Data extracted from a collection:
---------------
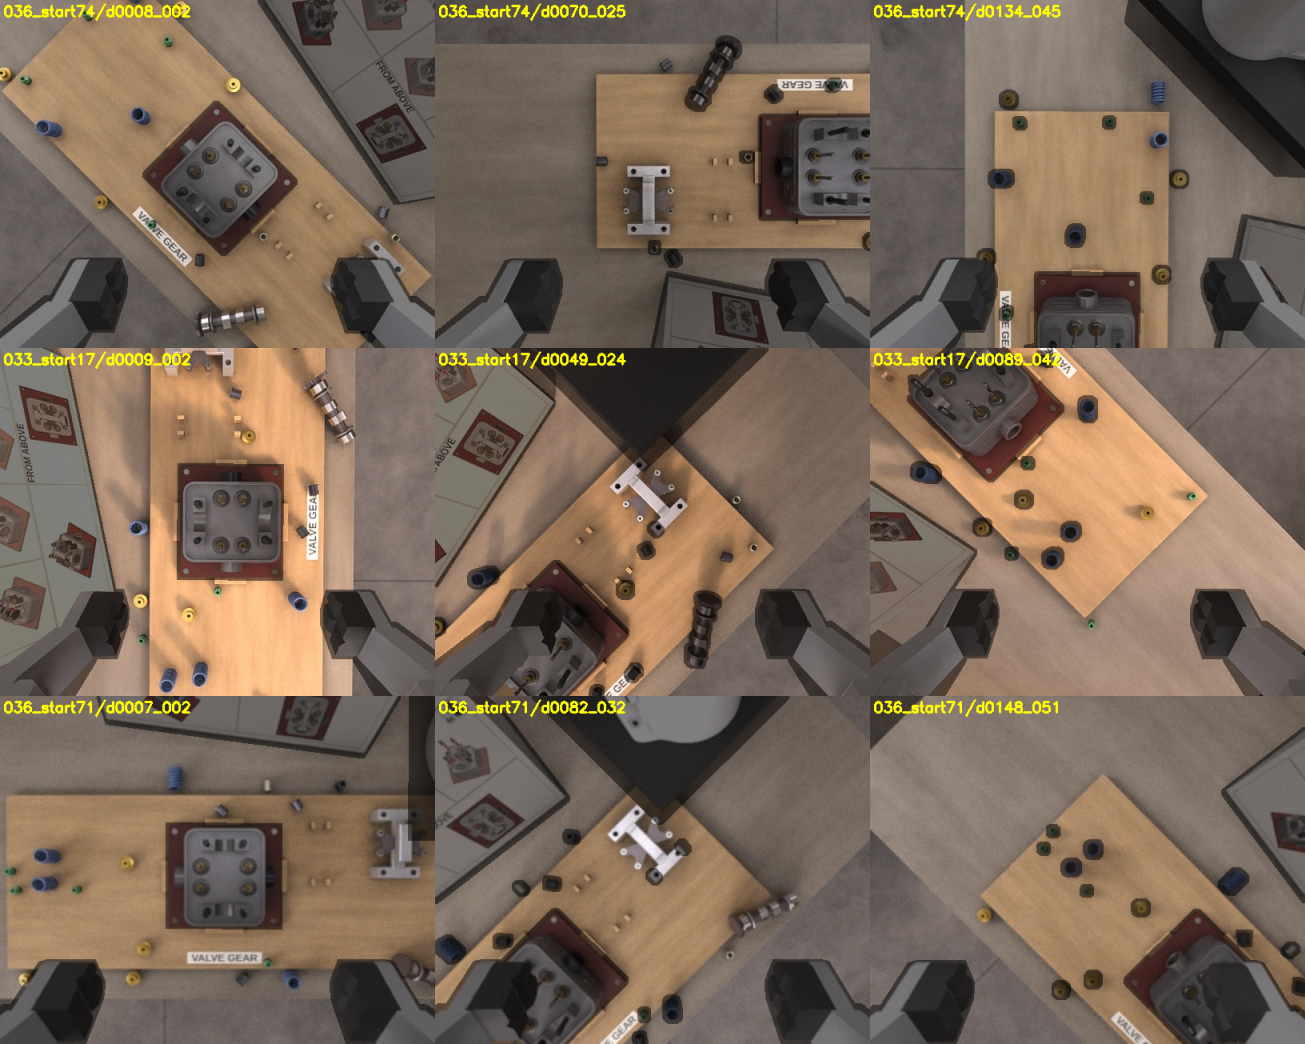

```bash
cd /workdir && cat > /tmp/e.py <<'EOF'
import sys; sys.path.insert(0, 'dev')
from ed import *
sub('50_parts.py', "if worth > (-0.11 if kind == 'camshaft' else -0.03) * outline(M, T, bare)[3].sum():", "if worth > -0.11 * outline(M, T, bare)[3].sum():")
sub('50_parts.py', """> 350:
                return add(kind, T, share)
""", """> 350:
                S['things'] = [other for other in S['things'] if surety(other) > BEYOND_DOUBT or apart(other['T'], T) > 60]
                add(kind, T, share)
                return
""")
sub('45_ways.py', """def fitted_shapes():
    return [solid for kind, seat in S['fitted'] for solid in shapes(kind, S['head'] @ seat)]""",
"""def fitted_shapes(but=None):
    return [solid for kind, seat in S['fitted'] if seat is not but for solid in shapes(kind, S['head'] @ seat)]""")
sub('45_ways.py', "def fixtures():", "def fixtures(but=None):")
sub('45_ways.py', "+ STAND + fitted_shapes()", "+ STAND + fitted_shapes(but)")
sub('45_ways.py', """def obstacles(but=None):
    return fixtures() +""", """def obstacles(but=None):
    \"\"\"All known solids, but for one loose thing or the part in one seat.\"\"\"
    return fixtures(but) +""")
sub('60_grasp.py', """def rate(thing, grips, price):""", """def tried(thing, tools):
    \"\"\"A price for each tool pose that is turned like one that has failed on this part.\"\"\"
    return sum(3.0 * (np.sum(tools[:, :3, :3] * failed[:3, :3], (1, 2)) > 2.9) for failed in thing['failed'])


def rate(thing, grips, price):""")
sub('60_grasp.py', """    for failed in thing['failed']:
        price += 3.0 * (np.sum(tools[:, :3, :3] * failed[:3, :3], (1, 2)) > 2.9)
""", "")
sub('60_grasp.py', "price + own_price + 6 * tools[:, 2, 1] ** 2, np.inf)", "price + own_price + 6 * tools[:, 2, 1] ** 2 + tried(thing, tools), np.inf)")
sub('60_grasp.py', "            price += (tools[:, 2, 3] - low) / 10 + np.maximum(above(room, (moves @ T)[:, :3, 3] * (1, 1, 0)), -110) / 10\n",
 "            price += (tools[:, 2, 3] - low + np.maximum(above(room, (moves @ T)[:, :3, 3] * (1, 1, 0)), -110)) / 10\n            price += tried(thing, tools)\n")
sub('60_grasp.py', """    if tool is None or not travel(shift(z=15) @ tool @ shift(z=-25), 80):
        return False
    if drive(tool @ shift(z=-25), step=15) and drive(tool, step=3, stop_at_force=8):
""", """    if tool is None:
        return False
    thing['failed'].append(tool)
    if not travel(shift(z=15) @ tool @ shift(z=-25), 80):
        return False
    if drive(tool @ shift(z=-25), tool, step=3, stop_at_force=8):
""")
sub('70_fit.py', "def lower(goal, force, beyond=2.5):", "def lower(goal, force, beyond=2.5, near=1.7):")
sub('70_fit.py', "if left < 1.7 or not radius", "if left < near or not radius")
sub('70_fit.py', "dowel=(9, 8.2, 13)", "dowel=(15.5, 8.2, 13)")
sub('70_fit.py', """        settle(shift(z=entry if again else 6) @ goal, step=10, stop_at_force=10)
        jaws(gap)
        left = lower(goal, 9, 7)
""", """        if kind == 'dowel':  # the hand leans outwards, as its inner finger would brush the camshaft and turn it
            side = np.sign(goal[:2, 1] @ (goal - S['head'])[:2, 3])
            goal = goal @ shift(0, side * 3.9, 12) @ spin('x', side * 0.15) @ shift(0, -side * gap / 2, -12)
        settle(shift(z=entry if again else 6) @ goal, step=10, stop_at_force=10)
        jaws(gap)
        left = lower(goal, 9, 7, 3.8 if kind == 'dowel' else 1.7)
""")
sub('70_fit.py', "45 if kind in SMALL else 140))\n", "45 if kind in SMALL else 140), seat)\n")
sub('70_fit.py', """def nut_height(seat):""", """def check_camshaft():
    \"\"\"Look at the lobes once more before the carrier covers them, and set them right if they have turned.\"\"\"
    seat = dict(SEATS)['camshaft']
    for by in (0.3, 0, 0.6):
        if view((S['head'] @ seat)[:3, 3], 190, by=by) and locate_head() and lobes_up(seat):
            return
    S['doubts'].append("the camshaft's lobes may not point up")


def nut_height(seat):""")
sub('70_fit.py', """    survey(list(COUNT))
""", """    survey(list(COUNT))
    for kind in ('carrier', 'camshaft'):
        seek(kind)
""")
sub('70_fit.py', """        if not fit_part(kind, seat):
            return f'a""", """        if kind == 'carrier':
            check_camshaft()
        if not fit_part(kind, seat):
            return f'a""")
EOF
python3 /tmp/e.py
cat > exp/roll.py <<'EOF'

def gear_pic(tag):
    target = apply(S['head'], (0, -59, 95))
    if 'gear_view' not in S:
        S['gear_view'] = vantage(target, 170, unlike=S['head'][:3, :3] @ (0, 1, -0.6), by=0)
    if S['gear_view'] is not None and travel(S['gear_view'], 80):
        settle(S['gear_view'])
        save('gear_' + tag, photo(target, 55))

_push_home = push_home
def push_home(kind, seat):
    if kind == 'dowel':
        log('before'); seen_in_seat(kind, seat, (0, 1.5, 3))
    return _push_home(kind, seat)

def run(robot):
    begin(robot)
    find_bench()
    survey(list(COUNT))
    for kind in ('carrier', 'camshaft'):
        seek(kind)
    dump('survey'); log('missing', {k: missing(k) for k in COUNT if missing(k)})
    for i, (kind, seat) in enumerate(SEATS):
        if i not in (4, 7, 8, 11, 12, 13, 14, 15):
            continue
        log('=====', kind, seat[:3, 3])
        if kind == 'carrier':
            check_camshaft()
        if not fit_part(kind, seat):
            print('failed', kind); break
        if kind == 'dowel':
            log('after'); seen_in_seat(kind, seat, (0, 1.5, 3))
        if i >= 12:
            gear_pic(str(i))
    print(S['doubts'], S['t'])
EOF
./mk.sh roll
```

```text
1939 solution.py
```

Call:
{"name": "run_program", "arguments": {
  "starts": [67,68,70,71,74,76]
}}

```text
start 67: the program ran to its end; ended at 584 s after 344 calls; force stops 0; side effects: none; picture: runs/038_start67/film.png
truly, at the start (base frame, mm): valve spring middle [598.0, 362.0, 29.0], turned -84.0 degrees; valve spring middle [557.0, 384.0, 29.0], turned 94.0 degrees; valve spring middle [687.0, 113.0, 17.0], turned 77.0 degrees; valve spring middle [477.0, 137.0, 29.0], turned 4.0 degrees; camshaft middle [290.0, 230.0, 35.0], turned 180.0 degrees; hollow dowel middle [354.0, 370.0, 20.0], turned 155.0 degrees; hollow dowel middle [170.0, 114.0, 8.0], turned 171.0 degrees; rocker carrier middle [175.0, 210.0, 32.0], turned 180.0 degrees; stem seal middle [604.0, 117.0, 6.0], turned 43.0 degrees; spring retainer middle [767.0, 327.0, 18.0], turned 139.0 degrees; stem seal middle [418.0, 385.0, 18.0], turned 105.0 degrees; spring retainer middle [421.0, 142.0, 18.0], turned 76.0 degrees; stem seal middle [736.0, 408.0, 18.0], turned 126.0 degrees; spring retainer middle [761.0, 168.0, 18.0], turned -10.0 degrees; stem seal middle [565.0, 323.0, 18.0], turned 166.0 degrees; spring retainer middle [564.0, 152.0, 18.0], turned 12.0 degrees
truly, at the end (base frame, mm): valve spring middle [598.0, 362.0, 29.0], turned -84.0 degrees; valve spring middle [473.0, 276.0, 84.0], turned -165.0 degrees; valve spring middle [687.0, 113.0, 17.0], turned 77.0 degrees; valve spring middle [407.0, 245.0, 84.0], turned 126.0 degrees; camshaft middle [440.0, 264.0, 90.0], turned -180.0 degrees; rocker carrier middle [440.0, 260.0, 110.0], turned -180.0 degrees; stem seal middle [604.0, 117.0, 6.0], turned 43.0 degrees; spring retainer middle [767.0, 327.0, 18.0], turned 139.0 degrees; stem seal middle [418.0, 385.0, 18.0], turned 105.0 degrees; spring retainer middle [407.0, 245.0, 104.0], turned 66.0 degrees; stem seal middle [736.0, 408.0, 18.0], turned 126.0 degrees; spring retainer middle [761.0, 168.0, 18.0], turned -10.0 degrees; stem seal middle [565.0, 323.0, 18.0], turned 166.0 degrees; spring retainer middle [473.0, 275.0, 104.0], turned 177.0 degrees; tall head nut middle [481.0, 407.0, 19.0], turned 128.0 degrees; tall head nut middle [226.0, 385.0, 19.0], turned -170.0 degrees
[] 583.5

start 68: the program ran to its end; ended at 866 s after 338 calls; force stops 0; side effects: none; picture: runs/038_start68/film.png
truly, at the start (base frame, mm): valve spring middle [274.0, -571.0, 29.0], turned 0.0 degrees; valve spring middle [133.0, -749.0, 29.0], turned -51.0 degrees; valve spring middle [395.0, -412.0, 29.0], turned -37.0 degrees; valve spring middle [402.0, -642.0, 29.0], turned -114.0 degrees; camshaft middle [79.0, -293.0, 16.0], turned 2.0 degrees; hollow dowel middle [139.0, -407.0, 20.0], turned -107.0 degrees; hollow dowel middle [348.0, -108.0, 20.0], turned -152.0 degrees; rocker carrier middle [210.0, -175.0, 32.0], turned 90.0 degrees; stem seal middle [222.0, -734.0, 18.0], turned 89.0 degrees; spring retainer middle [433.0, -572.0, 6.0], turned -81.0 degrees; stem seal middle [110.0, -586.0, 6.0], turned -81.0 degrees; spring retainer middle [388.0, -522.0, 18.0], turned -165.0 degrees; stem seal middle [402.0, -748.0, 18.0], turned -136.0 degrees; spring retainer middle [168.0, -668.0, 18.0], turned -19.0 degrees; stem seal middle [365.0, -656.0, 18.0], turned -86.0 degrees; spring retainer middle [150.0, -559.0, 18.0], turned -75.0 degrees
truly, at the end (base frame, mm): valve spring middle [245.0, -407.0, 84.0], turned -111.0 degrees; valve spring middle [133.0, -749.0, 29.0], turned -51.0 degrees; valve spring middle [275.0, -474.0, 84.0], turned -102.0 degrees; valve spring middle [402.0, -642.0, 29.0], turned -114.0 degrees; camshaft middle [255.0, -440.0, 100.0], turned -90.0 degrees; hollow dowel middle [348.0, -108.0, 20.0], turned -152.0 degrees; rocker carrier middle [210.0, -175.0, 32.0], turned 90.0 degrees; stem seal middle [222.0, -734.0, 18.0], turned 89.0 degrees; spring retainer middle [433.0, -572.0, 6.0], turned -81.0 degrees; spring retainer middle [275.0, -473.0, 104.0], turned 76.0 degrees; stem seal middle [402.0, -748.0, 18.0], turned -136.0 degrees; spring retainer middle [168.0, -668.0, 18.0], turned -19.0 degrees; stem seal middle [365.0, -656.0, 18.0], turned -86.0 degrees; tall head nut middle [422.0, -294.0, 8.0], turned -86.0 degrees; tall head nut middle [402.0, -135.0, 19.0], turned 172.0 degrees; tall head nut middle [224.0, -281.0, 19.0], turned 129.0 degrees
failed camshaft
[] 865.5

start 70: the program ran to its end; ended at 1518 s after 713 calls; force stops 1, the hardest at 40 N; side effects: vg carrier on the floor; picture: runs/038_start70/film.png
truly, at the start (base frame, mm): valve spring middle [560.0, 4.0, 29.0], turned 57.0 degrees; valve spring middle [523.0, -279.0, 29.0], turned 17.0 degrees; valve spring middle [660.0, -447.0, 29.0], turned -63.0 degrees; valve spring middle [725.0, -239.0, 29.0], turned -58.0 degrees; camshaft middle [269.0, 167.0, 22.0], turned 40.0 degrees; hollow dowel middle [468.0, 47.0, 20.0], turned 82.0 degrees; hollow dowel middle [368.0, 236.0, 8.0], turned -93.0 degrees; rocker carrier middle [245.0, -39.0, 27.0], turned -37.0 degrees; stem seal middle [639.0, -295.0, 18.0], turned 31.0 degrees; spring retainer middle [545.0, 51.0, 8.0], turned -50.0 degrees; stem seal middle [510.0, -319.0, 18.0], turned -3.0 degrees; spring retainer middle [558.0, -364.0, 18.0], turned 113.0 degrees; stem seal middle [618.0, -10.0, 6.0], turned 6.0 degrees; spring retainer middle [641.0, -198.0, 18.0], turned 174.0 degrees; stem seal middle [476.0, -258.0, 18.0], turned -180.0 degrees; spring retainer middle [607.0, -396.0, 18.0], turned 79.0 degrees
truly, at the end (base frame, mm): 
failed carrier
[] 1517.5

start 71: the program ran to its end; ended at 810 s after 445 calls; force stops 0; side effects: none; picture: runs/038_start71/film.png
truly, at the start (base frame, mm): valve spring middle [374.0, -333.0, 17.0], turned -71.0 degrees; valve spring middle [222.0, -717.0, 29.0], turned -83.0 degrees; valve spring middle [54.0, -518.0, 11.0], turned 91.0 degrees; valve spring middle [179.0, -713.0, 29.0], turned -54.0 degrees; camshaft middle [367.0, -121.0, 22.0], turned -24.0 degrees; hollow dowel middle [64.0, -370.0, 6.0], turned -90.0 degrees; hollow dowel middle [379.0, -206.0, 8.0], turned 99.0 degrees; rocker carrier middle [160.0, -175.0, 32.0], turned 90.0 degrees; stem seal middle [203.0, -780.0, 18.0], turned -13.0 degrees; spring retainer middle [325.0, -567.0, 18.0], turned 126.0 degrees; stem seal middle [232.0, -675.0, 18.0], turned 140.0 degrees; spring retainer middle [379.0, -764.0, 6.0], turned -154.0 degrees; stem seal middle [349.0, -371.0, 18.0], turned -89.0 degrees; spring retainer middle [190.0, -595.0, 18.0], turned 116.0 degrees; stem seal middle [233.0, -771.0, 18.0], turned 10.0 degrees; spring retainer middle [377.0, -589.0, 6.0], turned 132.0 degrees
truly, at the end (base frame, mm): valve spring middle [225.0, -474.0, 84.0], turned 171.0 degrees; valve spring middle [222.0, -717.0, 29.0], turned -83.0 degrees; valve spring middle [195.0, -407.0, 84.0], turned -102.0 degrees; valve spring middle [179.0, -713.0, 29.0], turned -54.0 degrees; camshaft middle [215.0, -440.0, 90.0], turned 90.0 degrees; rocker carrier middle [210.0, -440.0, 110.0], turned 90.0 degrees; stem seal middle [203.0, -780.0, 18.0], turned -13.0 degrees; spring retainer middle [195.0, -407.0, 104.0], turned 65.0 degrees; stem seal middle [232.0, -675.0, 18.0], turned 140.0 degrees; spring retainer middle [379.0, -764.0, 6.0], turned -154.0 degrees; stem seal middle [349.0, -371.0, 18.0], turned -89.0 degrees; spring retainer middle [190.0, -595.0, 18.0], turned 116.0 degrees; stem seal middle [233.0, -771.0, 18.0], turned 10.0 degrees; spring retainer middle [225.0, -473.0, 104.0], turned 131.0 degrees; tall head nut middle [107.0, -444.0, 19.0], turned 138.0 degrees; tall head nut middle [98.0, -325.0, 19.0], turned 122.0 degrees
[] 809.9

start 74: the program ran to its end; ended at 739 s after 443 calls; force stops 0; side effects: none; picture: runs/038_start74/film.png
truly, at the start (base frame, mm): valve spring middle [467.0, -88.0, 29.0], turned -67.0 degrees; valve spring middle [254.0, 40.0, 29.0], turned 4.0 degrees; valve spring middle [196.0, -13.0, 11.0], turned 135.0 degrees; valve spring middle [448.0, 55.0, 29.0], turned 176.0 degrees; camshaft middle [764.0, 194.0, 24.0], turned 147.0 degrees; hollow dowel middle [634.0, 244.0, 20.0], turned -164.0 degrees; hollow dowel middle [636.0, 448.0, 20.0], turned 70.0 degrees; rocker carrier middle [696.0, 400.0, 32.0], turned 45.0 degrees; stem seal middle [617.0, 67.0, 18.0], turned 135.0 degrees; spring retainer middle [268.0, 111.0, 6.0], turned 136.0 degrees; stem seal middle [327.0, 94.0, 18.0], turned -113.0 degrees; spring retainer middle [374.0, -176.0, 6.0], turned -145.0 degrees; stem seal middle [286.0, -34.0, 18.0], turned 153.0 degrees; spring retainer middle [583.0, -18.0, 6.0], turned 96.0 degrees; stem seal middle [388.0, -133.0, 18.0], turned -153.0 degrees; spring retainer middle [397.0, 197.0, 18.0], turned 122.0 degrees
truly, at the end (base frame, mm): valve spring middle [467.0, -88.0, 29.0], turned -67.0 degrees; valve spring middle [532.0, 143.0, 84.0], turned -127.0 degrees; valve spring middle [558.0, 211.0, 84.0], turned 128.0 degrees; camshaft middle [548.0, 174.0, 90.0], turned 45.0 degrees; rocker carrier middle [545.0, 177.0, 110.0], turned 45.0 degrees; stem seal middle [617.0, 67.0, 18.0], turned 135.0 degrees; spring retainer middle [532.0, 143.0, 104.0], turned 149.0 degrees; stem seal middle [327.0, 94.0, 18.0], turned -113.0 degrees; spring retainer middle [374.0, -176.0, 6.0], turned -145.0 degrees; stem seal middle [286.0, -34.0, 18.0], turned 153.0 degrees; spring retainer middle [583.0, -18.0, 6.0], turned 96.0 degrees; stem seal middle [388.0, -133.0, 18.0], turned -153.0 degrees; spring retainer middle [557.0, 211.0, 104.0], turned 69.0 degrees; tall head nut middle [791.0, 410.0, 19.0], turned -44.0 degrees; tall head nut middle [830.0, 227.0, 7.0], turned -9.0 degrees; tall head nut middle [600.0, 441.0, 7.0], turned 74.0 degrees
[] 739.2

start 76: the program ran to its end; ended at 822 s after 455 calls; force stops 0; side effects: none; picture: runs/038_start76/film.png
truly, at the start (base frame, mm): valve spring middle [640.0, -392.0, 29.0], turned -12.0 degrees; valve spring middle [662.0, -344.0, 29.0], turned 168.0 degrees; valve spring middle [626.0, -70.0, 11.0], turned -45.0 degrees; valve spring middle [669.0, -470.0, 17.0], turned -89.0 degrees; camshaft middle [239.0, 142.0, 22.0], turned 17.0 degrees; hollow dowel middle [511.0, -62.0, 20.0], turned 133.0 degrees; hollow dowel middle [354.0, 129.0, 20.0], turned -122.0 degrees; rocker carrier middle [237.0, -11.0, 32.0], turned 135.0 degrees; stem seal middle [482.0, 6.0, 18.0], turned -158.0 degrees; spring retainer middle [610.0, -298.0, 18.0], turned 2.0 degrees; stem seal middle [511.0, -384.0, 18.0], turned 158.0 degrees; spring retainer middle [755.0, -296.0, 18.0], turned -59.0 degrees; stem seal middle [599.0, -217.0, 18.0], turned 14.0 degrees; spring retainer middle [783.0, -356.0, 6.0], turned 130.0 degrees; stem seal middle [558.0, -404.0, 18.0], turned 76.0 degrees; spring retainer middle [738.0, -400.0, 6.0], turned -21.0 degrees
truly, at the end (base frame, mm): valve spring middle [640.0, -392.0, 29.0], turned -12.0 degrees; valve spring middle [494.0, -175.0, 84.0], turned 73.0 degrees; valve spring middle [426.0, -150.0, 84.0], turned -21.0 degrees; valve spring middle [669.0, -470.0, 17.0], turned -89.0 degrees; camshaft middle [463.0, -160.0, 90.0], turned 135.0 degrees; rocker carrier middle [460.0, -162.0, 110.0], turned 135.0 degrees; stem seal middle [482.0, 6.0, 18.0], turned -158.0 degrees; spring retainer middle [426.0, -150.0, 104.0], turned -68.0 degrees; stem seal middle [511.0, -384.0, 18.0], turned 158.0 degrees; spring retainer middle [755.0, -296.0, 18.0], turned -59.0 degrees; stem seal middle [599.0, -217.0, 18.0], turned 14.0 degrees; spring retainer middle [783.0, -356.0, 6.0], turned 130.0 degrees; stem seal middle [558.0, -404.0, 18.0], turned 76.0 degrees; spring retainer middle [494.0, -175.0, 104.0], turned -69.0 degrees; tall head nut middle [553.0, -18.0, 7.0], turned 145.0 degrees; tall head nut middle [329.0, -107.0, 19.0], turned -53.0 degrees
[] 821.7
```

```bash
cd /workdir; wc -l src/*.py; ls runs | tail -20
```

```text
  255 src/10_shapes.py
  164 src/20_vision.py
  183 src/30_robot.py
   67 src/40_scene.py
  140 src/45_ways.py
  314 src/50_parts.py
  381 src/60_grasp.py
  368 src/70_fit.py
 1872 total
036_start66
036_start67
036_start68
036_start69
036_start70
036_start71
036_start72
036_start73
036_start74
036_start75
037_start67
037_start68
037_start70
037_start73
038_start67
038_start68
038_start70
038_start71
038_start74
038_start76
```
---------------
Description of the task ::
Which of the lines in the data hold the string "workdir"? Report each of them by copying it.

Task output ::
cd /workdir && cat > /tmp/e.py <<'EOF'
cd /workdir; wc -l src/*.py; ls runs | tail -20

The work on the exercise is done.